To be sure, there are other useful tools we could be talking about. Article III gives Congress the power to place limits on the courts’ jurisdiction. Congress could impeach rogue justices. Constitutional amendments could supersede heinous decisions, establish judicial retention elections, or create some sort of legislative veto.
But while all are worth pursuing, none are ultimately adequate. Building the overwhelming popular support necessary to amend the Constitution would at best take too long and at worst be simply unrealistic. And punishing, replacing, or taking jurisdiction from current justices would only prevent their future unconstitutional rulings; they would do nothing about the offenses they’ve already committed.
So in the end, what Huckabee proposes really is the most practical and effective check on the judiciary: ignore ‘em.
It may seem radical, but the Founders back him up. In the aforementioned Federalist 78, Hamilton explains that “the judiciary is beyond comparison the weakest of the three departments of power,” because without the purse to fund them or the sword to enforce them, it can’t actually do anything about its judgments. This was by design, to ensure it “will always be the least dangerous” branch.
Jefferson concurs:
Each of the three departments has equally the right to decide for itself what is its duty under the Constitution without any regard to what the others may have decided for themselves under a similar question.
Who wins such conflicts? Madison answers:
[It is] the ultimate right of the parties to the Constitution, to judge whether the compact has been dangerously violated, must extend to violations by one delegated authority as well as by another—by the judiciary as well as by the executive, or the legislature.
This means that when the elected branches decide the Supreme Court is acting so lawlessly they cannot follow its rulings while also honoring their oaths of office, the people decide which branch is in the right. If the situation really is grave enough, then it falls on conscientious and effective leaders to convince them to sustain such drastic action.
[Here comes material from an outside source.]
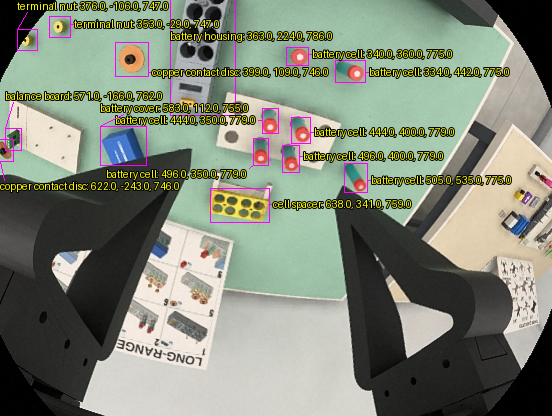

It’s to be expected that that movements are predisposed to dismiss strategies that fall beyond those conventional wisdom’s accustomed them to, proposals that demand more courage from our politicians and invite stronger hysterics from our opponents. But new strategies can’t become viable strategies if we don’t talk about them. For all his other failings, Huckabee gave us a much-needed opportunity to start the conversation. And we blew it.